As the seeds of greater income disparities continue to grow, and the economy sputters, without a motivated, fully engaged workforce how will executive management deliver  healthier and consistent corporate performance?

More powerful than the prospect of gain is the fear of loss.  As long as employees continue to fear that the grass isn’t greener elsewhere, many of these survey companies predict that voluntary turnover will  remain low.  Then again, it has always been true that compensation is not the only variable that affects employee attitude, motivation or performance.

High performance companies tend to also been a culture of high performing, and presumably engaged employees.  The  June 2011 report by Kenexa found that firms that rank in the top 25 percent in employee engagement achieve earnings per share almost 2.5 times higher than average.  The variation in engagement definitions even among such leaders as Gallup who seek to align the attributes of behavior and company performance, likely correlate with other strategy initiatives or internal operating factors.
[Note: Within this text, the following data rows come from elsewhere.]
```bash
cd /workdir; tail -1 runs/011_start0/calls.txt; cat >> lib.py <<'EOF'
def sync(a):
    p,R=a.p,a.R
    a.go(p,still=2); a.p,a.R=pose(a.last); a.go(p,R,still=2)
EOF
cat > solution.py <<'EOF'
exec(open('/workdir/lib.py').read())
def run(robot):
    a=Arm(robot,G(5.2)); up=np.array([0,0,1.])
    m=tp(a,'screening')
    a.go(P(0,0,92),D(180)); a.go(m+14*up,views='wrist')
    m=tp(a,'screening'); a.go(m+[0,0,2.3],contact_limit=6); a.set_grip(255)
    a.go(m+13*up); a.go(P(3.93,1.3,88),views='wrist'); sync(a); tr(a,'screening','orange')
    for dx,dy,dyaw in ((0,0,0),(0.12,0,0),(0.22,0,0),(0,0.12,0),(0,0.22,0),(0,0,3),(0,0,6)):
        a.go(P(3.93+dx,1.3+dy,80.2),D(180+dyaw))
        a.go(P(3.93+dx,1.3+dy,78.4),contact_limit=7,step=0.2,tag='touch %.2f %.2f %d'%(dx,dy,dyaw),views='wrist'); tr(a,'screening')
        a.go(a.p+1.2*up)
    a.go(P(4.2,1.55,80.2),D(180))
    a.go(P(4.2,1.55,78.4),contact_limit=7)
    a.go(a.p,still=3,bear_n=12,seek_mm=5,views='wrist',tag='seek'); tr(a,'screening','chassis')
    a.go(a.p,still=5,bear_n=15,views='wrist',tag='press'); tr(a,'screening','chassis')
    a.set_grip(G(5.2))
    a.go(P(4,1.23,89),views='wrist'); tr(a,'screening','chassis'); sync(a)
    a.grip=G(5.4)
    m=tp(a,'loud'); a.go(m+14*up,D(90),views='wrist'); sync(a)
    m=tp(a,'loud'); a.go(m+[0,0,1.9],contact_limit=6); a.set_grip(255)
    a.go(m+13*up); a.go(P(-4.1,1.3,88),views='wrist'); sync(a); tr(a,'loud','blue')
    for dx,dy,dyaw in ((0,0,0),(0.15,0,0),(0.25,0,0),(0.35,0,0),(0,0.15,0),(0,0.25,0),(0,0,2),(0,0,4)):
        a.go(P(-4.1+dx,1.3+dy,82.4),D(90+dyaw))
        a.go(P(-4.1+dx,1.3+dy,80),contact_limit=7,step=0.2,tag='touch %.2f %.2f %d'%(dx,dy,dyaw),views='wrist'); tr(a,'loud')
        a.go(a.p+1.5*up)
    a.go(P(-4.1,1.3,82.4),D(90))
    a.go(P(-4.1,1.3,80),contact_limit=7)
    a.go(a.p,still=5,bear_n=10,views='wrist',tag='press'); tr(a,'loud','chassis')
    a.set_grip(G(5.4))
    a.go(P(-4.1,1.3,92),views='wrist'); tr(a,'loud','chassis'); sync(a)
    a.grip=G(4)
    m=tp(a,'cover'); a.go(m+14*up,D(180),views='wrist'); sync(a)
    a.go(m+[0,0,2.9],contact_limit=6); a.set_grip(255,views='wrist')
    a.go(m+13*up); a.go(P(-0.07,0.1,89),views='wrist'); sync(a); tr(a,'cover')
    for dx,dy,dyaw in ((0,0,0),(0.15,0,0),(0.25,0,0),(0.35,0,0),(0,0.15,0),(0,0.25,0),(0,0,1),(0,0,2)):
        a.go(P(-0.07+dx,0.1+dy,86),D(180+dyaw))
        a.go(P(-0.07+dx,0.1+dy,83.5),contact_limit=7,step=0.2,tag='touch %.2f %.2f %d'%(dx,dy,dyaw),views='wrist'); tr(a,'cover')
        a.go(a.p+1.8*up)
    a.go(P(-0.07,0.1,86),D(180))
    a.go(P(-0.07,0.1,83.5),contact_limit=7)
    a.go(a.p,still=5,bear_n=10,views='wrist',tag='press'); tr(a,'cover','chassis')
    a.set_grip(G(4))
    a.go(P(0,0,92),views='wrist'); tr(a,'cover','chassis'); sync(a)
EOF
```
Social Capital and Social Media

Michael Porter has has been aggressively advocating  Shared Value, a new business model that emphasizes long-term sustainable strategy. This work encourages firms to pursue a different agenda, focus on the  need to find common goals and shared values as a basis of  meaningful social change. By focusing on a wider coordination and cooperation of resources, to look  beyond the near term profits, firms can deliver  sustainable returns.  The growth of Corporate Social Responsibility initiatives in many organizations, and the emerging role of outside voluntary compliance metrics are providing new opportunities for firms to distinguish themselves in the minds of a variety of stakeholders in spite of accelerating pressure from existing and new competitors.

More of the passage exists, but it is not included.